Jueves, 03 abril 2014 | 20:31h.

La Iglesia argentina se suma a la condena de linchamientos mientras crece la polémica

La Iglesia argentina se suma a la condena de linchamientos mientras crece la polémica

Buenos Aires, 3 abr (EFE).- La Iglesia argentina se sumó hoy al Gobierno y a otras fuerzas políticas y sociales en la condena de los linchamientos registrados en las últimas semanas en medio de una tensa polémica sobre el papel del Estado para velar por la seguridad.

El presidente de la Comisión Episcopal de Pastoral Social, Jorge Lozano, advirtió de que “si es por mano propia no es Justicia” y pidió “acudir a las autoridades correspondientes” cuando se presencie un delito.

En declaraciones a medios locales, Lozano subrayó que los linchamientos “no son una reacción lógica sino emocional y con un serio componente de irracionalidad”.

El obispo aseguró que entre las causas que provocan estos episodios violentos está “el cansancio o hartazgo ante lo reiterado de los robos y asesinatos sin que se cuente con respuesta desde la Justicia y las fuerzas de seguridad”.

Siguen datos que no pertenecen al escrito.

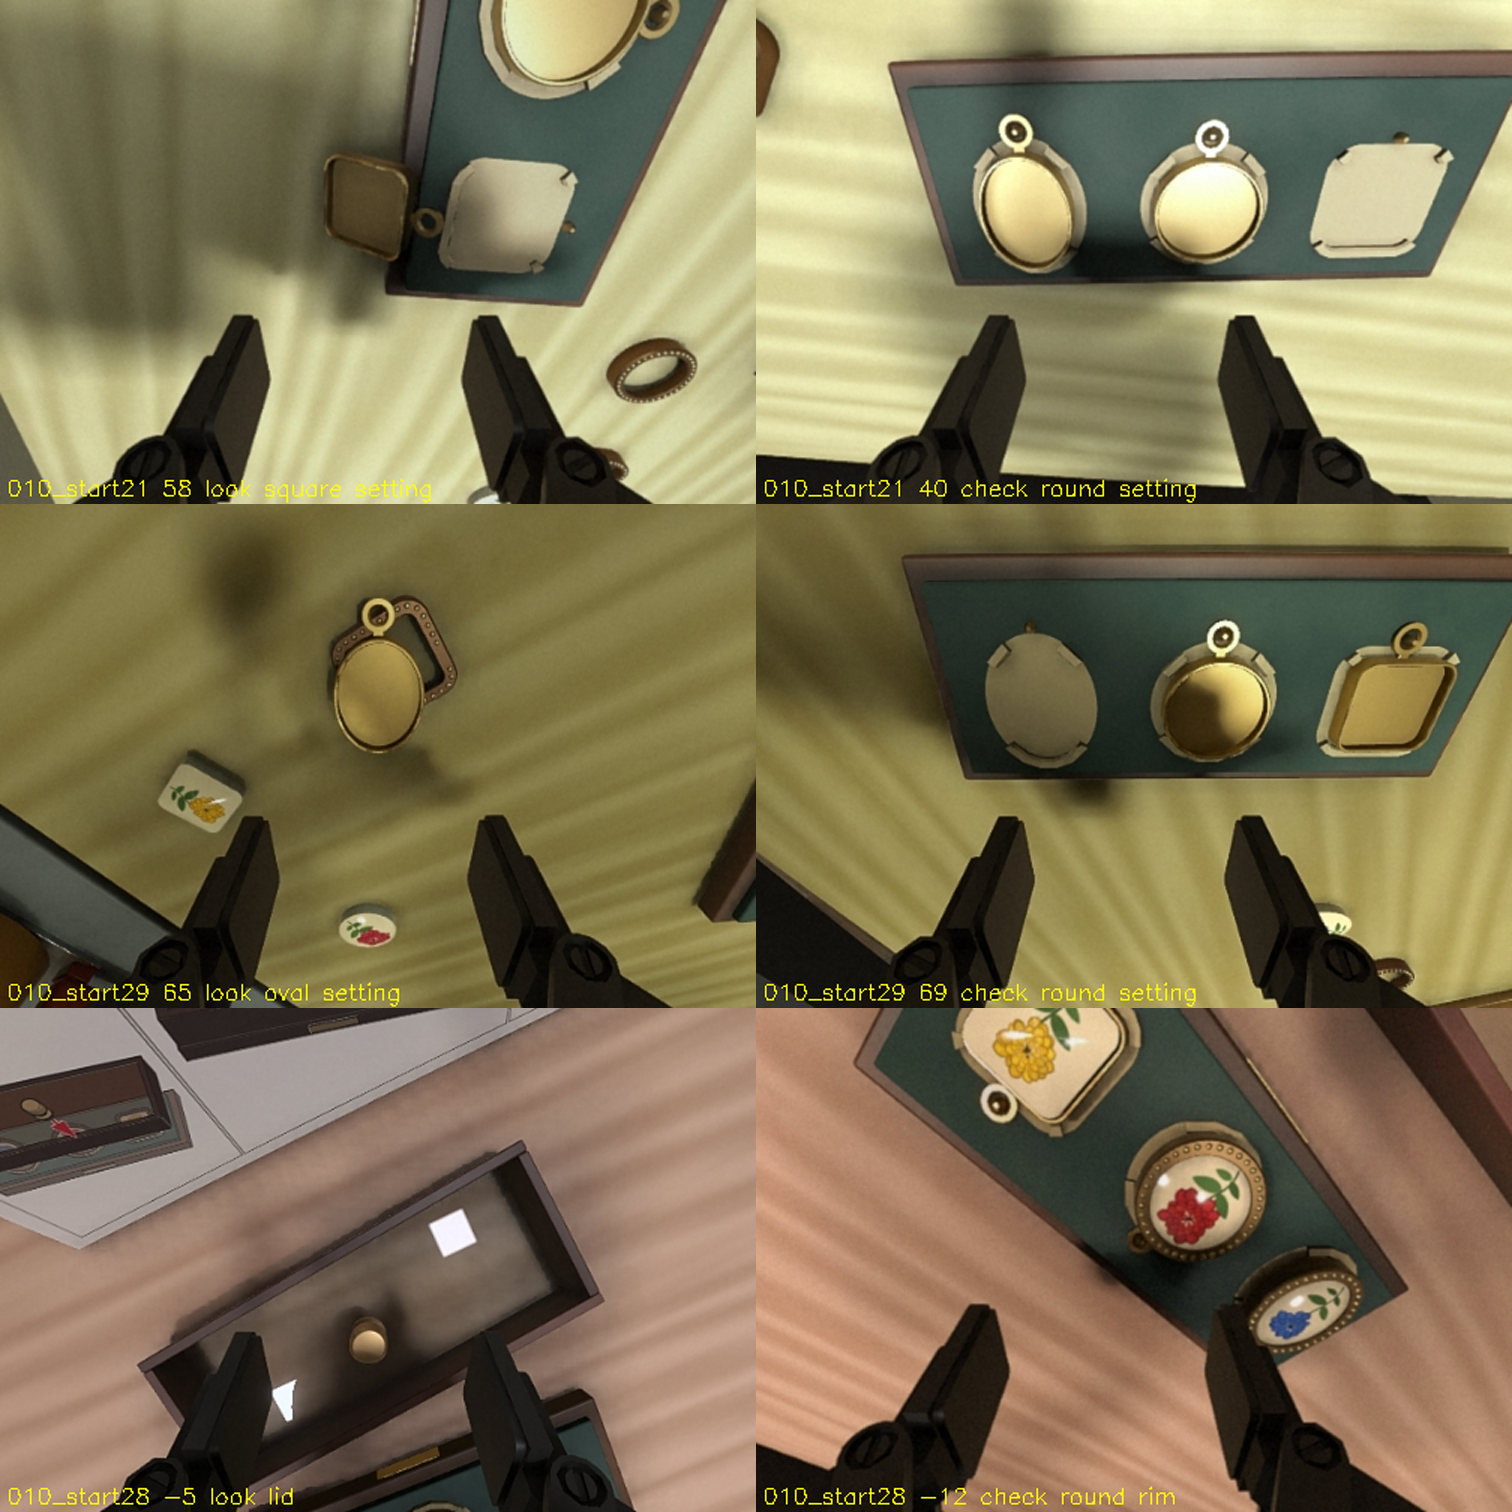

La condena de la Iglesia refuerza los llamamientos del Gobierno argentino a evitar que “se aplique la ley del Talión” y recurrir en cambio a las fuerzas de seguridad y la Justicia.

El jefe de Gabinete del Gobierno argentino, Jorge Capitanich, consideró hoy que las agresiones representan “expresiones grandilocuentes o de una extrema derechización” y pidió evitar la estigmatización de pobres y excluidos.

También alzó la voz el premio Nobel de la Paz argentino, Adolfo Pérez Esquivel, quien alertó de que “se ha generado una psicosis colectiva de miedo que alienta sectores que buscan hacer Justicia por mano propia, frente a la ausencia de las fuerzas de seguridad”.

“Los ciudadanos tenemos derecho a nuestra seguridad, si alguien la viola el camino es la Justicia, no la venganza que engendra nuevos victimarios”, indicó Esquivel en su página web.

La oposición política argentina compartió los llamamientos para frenar las agresiones, pero apuntó también a la responsabilidad gubernamental.

“Aparecen porque hay un Estado ausente”, dijo recientemente el diputado nacional y líder del Frente Renovador Sergio Massa, quien recalcó que “la sociedad no quiere convivir con la impunidad”.

Massa, partidario de endurecer las penas a los delincuentes, afirmó que los argentinos “necesitan al Gobierno garantizando el Estado de Derecho y un sistema de sanciones que repriman las conductas al margen de la ley”.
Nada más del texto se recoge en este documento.